NuSTAR observations of magnetar 1E 1841-045

Abstract: We report new spectral and temporal observations of the magnetar 1E 1841-045 in the Kes 73 supernova remnant obtained with the Nuclear Spectroscopic Telescope Array (NuSTAR). Combined with new Swift and archival XMM-Newton and Chandra observations, the phase-averaged spectrum is well characterized by a blackbody plus double power-law model, in agreement with previous, multi-mission X-ray results. However, we are unable to reproduce the spectral results reported using Suzaku observations. The pulsed fraction of the source is found to increase with photon energy.
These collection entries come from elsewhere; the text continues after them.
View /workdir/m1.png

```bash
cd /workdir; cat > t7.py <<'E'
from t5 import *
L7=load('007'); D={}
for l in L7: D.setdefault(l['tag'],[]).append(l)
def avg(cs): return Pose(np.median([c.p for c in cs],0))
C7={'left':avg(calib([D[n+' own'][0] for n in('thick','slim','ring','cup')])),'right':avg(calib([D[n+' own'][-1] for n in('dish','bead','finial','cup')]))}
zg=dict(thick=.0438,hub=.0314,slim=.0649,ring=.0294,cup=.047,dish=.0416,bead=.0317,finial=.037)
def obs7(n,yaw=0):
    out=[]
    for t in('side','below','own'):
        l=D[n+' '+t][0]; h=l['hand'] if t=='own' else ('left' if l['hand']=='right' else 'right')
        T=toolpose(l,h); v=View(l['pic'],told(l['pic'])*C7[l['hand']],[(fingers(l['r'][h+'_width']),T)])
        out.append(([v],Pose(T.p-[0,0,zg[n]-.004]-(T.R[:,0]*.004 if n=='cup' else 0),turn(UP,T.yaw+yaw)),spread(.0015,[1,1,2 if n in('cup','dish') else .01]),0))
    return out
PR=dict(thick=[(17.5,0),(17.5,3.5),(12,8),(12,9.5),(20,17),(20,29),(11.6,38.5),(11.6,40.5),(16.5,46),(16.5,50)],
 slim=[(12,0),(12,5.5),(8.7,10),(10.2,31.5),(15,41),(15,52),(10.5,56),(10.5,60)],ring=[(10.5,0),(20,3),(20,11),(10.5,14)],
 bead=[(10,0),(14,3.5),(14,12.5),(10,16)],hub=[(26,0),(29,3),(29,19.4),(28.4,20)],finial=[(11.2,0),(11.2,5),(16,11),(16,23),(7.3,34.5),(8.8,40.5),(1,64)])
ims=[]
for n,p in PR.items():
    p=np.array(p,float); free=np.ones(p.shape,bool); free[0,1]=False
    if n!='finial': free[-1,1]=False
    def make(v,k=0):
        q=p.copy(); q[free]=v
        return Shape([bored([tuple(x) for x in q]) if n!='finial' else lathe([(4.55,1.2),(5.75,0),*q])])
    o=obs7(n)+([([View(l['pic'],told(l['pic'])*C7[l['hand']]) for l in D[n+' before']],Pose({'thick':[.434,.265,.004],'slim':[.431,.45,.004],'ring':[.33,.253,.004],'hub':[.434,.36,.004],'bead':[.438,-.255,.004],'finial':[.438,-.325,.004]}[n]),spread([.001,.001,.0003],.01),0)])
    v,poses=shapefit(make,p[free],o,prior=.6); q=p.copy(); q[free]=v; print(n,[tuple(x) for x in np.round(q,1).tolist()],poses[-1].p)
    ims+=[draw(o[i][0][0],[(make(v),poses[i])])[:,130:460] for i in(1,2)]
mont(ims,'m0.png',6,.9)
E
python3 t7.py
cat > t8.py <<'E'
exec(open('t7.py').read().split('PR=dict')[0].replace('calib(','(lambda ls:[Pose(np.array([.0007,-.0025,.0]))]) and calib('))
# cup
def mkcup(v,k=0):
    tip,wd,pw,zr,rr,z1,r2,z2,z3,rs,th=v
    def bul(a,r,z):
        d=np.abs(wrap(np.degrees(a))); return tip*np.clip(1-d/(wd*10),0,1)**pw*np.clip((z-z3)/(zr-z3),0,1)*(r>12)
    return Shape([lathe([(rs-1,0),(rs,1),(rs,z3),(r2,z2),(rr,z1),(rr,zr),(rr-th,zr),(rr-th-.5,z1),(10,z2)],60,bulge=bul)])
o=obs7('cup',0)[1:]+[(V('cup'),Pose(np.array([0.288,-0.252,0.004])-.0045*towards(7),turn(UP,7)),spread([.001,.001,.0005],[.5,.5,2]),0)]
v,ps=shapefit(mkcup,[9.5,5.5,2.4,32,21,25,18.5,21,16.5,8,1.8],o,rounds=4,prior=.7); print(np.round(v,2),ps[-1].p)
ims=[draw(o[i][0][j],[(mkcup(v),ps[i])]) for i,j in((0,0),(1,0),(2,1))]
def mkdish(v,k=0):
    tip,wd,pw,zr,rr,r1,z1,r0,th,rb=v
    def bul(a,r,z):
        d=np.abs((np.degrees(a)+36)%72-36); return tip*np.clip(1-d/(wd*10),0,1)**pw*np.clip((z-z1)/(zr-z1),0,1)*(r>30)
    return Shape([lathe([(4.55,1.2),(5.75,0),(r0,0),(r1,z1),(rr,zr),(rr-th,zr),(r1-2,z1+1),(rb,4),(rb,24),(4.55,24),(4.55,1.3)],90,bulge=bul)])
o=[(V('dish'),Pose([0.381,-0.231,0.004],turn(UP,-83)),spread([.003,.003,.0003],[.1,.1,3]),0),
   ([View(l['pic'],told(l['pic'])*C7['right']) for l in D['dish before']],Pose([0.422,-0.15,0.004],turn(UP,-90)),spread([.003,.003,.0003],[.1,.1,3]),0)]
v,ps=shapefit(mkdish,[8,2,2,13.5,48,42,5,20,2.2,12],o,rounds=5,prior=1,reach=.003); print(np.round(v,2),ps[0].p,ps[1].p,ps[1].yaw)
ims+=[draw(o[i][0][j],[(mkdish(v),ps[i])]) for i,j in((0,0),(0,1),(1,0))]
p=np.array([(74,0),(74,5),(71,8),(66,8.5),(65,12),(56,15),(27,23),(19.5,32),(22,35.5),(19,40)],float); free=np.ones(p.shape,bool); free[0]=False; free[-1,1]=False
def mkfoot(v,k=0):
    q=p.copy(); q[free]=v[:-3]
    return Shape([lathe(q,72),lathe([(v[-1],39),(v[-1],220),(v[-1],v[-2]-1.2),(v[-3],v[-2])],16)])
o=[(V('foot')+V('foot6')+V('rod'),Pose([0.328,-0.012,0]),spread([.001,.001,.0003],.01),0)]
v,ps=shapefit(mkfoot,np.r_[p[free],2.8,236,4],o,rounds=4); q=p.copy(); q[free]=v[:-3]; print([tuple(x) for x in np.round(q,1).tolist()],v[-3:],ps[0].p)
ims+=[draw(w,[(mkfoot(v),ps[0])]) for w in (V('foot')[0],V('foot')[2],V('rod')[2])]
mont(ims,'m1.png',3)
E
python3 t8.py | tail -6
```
The measured rms pulsed fraction is ~12% and ~17% at ~20 keV and ~50 keV, respectively. We detect a new feature in the 24--35 keV band pulse profile that is uniquely double-peaked. This feature may be associated with a possible absorption or emission feature in the phase-resolved spectrum. We fit the X-ray data using the recently developed electron-positron outflow model of Beloborodov (2013) for the hard X-ray emission from magnetars. This produces a satisfactory fit allowing a constraint on the angle between the rotation and magnetic axes of the neutron star of ~20 degrees and on the angle between the rotation axis and line-of-sight of ~50 degrees. In this model, the soft X-ray component is inconsistent with a single blackbody; adding a second blackbody or a power-law component fits the data. The two-blackbody interpretation suggests a hot spot of temperature kT~0.9 keV occupying ~1% of the stellar surface.